Ok, thanks - I can at least see where you're coming from then.
Do you think debate satisfies the latter directly - or is the frontier only pushed out if it helps in the automation process? Presumably the latter (??) - or do you expect e.g. catastrophic out-with-a-whimper dynamics before deceptive alignment?

I suppose I'm usually thinking of a "do we learn anything about what a scalable alignment approach would look like?" framing. Debate doesn't seem to get us much there (whether for scalable ELK, or scalable anything else), unless we can do the automating alignment work thing - and I'm quite sceptical of that (weakly, and with hand-waving).

I can buy a safe-AI-automates-quite-a-bit-of-busy-work argument; once we're talking about AI that's itself coming up with significant alignment breakthroughs, I have my doubts. What we want seems to be unhelpfully complex, such that I expect we need to target our helper AIs precisely (automating capabilities research seems much simpler).

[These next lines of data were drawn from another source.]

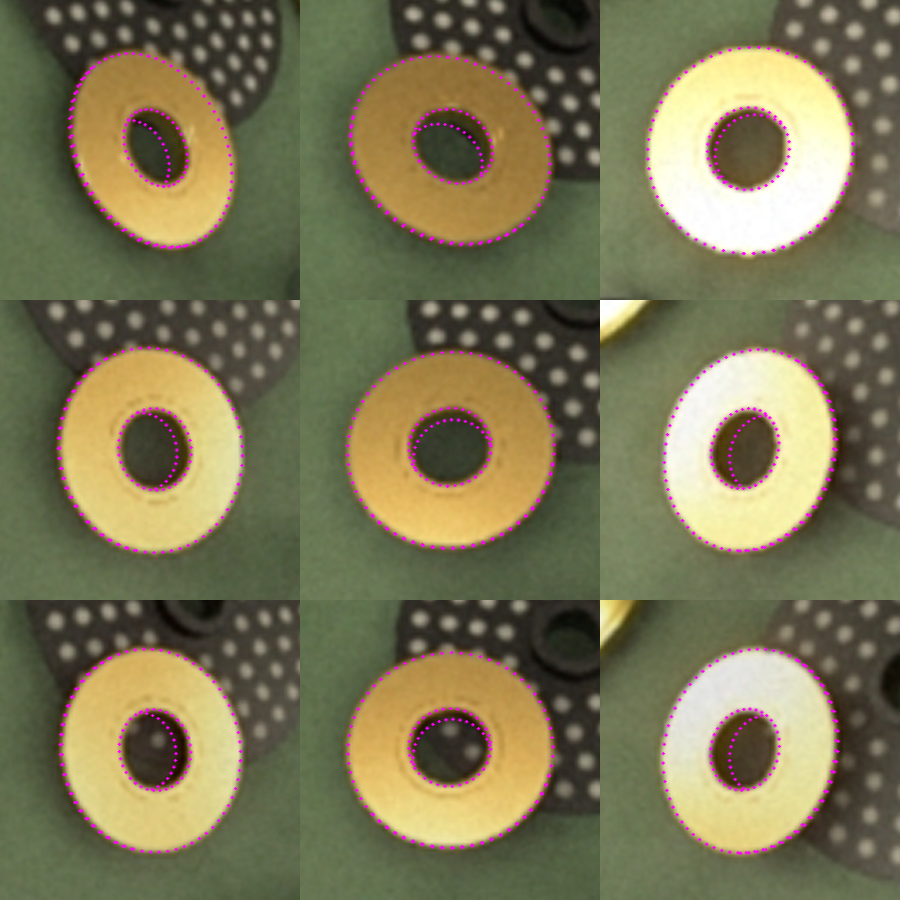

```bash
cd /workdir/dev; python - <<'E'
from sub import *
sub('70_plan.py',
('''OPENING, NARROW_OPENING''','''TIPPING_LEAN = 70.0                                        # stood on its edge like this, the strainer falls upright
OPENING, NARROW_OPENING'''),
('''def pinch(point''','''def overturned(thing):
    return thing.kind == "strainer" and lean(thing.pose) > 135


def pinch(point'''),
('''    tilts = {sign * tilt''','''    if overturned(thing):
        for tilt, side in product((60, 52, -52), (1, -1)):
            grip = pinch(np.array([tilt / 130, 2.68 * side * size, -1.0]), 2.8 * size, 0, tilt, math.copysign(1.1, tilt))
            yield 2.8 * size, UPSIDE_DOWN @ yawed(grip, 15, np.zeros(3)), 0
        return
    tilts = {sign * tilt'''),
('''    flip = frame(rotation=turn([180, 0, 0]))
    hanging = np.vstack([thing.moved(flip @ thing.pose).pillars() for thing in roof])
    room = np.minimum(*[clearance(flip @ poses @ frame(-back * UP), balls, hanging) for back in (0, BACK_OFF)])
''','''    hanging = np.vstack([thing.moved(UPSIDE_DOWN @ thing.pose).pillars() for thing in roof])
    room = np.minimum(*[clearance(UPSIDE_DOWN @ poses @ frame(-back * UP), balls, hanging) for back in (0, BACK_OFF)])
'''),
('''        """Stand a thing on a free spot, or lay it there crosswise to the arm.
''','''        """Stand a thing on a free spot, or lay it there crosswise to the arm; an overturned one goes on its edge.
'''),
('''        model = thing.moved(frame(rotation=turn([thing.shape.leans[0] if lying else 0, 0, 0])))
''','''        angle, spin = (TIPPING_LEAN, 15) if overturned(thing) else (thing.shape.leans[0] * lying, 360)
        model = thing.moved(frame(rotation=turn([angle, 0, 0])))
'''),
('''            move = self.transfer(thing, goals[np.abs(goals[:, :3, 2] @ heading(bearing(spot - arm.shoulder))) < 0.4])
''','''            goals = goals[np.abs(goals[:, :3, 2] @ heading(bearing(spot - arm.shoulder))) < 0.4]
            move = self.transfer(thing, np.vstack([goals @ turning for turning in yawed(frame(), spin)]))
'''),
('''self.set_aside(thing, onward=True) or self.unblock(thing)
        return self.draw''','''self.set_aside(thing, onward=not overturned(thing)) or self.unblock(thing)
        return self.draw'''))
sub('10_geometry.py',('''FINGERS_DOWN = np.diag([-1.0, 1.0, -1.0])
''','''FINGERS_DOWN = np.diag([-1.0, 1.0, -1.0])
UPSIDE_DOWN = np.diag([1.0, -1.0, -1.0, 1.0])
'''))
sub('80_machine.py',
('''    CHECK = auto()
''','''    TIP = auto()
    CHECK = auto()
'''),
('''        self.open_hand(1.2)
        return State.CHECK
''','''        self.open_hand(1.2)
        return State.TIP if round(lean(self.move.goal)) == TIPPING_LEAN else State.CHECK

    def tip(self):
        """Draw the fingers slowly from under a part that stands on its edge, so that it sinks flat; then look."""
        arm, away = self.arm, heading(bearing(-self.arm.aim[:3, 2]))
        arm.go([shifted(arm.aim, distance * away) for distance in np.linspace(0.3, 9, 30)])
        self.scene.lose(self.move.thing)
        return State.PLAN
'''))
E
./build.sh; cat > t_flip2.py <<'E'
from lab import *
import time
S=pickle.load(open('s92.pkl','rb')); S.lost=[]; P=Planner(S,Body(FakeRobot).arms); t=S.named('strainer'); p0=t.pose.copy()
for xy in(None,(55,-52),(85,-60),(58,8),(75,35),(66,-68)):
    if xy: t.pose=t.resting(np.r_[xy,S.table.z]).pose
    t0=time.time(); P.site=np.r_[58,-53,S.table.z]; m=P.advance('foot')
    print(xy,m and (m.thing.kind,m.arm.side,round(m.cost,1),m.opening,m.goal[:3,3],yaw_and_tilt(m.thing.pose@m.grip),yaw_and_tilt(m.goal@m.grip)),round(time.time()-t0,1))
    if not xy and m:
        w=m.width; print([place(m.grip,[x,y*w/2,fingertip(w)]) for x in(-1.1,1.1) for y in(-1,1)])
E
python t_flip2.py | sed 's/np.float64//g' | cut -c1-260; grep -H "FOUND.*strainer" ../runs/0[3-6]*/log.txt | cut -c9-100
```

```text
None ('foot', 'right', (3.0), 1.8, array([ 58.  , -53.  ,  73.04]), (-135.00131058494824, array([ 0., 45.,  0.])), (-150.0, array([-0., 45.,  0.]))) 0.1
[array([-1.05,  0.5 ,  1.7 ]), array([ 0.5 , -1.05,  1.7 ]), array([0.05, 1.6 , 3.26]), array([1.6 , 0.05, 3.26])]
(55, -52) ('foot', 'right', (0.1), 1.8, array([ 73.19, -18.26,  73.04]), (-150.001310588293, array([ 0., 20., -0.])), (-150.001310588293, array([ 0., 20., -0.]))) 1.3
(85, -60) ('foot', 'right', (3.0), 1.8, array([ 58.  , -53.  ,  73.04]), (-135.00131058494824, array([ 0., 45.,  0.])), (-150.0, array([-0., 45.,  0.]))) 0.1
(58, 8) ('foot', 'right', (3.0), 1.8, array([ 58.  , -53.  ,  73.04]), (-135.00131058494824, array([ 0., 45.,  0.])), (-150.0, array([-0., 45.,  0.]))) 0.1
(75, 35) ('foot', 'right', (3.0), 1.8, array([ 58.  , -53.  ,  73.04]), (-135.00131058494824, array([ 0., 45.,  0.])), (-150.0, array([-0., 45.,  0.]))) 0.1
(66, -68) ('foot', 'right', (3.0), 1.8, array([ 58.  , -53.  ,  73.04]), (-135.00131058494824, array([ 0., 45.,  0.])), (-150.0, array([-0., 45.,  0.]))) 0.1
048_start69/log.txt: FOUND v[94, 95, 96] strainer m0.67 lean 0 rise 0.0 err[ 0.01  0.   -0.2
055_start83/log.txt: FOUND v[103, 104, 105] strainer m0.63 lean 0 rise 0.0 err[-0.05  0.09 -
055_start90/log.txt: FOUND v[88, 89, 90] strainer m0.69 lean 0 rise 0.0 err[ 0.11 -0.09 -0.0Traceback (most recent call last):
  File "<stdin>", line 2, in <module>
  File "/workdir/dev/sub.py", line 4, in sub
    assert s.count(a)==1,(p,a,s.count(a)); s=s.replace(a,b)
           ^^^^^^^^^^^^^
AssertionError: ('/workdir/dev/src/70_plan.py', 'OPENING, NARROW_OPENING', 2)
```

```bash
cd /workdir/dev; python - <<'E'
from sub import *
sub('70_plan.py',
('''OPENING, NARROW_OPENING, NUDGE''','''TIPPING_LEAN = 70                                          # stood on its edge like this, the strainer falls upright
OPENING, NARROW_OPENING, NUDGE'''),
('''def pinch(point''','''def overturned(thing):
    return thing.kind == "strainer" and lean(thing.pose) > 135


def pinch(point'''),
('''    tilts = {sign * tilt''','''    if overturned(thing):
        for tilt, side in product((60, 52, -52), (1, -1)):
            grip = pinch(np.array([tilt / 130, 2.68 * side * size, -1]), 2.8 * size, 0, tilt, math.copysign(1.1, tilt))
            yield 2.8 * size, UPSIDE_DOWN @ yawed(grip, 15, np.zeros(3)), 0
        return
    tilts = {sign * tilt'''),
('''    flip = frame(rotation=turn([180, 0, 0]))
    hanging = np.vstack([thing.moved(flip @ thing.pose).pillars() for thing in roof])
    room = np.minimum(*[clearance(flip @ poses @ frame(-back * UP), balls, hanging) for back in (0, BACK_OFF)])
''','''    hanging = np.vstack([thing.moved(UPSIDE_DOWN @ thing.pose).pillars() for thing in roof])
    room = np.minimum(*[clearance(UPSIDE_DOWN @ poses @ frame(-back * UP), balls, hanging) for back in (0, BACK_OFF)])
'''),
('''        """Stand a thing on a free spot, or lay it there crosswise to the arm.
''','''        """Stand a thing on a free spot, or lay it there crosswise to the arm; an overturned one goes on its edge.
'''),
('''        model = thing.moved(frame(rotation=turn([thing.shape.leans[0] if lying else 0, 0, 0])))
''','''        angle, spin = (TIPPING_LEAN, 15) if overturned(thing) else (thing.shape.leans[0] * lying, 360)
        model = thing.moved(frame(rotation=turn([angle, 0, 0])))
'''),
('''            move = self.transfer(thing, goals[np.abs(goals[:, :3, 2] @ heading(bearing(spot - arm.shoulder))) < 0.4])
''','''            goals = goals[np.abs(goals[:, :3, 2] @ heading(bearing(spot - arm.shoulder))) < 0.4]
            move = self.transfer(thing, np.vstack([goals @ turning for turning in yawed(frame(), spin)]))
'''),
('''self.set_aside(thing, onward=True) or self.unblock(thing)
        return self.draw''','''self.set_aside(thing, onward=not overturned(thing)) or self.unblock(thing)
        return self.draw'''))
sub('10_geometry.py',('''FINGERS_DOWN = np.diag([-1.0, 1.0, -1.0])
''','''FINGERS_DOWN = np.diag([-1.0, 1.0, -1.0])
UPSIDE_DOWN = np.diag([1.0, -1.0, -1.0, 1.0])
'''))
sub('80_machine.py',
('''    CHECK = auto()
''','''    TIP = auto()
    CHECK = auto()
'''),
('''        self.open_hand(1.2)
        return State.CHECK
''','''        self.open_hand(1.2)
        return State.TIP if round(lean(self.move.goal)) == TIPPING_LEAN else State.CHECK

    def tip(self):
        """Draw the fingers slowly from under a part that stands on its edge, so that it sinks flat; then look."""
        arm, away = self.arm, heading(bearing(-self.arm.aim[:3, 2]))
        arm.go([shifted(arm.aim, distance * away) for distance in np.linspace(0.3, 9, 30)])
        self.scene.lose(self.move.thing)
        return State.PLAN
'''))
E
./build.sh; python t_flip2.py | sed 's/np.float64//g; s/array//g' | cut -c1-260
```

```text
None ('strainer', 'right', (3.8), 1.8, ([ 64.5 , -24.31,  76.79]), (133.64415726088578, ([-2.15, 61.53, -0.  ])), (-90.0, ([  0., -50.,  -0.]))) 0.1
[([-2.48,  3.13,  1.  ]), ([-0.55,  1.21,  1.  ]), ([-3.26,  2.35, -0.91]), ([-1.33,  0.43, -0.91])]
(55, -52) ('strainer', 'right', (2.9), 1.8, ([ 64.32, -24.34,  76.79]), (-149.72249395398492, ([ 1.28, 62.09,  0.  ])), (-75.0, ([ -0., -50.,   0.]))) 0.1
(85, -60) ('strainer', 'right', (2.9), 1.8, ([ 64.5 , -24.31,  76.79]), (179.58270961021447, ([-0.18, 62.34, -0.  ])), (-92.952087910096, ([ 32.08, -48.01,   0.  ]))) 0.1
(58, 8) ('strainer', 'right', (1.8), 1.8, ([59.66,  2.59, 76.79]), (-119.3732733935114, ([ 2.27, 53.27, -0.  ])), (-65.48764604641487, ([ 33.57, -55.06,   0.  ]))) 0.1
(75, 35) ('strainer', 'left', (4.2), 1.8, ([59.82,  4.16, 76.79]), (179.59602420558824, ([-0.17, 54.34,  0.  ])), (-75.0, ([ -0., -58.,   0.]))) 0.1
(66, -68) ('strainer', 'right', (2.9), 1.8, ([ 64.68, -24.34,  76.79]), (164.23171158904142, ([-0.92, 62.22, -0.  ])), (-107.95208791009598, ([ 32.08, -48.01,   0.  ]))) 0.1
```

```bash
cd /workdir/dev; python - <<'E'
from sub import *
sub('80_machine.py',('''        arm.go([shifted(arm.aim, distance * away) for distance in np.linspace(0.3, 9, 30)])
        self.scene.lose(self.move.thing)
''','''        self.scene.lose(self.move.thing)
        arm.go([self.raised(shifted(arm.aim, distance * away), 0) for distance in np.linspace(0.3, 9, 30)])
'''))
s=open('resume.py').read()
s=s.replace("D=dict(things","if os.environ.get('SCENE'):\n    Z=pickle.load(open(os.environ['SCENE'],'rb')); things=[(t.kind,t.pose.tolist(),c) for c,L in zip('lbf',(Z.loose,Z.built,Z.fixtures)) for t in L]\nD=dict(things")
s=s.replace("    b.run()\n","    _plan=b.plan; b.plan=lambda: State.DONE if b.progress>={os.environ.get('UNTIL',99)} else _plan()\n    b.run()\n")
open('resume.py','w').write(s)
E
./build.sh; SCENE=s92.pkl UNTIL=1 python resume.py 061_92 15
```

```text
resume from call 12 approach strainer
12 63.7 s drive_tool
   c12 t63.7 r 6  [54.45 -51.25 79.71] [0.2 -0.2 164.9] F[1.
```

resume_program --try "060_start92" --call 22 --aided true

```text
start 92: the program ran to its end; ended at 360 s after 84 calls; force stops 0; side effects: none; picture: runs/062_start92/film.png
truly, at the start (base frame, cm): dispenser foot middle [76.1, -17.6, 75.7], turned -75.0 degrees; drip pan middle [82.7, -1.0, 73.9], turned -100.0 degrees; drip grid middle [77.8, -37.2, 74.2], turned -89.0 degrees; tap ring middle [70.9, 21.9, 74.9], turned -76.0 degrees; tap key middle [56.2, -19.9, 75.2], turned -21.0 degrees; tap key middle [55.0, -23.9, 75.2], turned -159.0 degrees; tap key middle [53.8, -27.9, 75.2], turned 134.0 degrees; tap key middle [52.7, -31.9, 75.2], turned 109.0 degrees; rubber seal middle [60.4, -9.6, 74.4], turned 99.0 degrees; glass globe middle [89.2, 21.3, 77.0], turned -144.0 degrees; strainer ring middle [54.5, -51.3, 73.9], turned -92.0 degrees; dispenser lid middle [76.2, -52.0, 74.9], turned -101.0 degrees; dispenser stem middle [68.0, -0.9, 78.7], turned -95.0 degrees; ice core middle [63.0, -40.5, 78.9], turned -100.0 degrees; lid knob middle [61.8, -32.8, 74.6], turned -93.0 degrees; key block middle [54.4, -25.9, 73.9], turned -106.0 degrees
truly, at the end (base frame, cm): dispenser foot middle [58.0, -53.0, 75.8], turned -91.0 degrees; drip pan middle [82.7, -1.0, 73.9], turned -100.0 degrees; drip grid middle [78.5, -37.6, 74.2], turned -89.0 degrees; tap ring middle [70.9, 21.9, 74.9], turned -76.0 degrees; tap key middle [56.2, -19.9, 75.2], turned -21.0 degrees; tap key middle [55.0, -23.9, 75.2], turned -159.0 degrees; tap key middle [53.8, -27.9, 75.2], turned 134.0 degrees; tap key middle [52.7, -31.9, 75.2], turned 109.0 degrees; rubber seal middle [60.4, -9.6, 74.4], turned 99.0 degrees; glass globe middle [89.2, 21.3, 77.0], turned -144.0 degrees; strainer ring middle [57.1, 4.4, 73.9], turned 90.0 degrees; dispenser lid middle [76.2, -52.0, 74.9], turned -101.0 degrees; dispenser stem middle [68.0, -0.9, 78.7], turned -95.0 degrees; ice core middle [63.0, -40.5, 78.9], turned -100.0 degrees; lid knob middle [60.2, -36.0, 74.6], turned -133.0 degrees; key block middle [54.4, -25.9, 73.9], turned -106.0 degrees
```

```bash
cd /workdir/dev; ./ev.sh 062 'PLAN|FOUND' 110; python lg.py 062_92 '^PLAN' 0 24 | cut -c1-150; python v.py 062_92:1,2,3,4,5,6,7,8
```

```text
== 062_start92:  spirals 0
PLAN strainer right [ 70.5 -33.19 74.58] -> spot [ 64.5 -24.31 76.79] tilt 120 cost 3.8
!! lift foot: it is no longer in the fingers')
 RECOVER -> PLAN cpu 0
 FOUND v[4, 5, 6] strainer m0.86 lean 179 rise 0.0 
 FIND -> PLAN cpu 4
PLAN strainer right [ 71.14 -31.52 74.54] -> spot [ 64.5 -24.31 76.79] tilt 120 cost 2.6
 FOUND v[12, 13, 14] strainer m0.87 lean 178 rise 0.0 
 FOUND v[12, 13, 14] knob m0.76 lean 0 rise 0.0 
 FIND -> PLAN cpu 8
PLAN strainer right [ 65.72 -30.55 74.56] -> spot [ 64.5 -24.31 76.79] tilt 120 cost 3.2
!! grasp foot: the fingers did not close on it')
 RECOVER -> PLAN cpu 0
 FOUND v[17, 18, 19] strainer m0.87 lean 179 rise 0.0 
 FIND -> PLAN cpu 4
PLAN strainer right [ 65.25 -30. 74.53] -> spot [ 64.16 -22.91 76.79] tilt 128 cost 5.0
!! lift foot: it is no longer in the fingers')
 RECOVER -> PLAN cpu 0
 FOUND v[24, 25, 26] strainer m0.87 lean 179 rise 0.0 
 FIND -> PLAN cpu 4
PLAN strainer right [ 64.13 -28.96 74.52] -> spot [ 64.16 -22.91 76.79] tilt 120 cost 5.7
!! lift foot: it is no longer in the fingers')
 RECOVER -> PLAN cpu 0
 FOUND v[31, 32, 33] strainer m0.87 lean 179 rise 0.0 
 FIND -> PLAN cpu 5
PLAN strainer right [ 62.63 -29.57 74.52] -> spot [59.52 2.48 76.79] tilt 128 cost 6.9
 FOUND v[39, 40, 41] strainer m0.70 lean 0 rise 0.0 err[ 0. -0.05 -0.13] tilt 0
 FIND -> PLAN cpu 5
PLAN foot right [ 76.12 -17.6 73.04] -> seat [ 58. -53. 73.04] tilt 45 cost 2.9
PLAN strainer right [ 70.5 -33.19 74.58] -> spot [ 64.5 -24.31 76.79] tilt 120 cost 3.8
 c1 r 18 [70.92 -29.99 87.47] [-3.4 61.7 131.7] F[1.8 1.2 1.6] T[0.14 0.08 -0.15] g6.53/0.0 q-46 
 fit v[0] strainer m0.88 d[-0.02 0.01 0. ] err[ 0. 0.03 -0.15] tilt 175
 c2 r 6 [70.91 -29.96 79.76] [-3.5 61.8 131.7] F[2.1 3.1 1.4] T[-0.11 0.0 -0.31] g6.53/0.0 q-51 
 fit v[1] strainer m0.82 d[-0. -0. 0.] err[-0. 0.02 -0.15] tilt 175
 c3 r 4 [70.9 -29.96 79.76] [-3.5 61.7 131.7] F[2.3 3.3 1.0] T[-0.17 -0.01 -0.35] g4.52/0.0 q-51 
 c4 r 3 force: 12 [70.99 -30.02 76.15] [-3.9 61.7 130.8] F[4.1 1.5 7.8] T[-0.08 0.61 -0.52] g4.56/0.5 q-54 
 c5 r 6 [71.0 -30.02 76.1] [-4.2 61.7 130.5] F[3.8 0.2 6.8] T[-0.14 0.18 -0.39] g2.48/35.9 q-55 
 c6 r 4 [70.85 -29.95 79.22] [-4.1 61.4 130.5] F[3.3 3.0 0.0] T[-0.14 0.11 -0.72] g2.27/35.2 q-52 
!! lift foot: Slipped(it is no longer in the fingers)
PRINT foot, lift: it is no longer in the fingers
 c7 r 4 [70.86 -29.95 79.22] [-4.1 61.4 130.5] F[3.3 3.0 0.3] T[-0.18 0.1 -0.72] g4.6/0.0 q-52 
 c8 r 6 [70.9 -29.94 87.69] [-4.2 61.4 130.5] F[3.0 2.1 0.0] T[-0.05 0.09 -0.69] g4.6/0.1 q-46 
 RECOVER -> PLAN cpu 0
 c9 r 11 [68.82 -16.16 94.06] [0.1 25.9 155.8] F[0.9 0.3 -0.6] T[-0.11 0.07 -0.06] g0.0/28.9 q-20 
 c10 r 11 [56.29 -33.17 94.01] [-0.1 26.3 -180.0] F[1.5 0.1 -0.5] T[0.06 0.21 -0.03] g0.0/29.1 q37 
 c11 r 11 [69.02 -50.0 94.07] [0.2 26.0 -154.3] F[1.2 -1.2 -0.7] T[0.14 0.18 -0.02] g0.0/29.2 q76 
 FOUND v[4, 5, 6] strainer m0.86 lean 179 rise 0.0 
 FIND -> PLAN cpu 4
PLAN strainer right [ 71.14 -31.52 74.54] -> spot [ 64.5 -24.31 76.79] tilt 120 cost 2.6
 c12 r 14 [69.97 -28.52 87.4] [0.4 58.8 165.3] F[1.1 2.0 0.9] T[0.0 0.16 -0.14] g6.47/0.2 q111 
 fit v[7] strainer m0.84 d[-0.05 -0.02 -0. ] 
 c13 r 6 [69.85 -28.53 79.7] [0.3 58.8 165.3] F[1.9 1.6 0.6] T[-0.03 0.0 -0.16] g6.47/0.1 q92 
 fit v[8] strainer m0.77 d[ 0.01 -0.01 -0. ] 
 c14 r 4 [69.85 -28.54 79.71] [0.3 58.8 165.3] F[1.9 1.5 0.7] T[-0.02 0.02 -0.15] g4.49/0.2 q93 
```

Since we currently can't target our AIs precisely, I imagine we'd use (amplified-)human-approval. My worry is that errors/noise compounds for indirect feedback (e.g. deep debate tree on a non-crisp question), and that direct feedback is only as good as our (non-amplified) ability to do alignment research.
AI that doesn't have these problems seems to be the already dangerous variety (e.g. AI that can infer our goal and optimize for it).

I'd be more optimistic if I thought we were at/close-to a stage where we know the crisp high-level problems we need to solve, and could ask AI assistants for solutions to those crisp problems.

That said, I certainly think it's worth thinking about how we might get to a "virtuous cycle of automating alignment work". It just seems to me that it's bottlenecked on the same thing as our direct attempts to tackle the problem: our depth of understanding.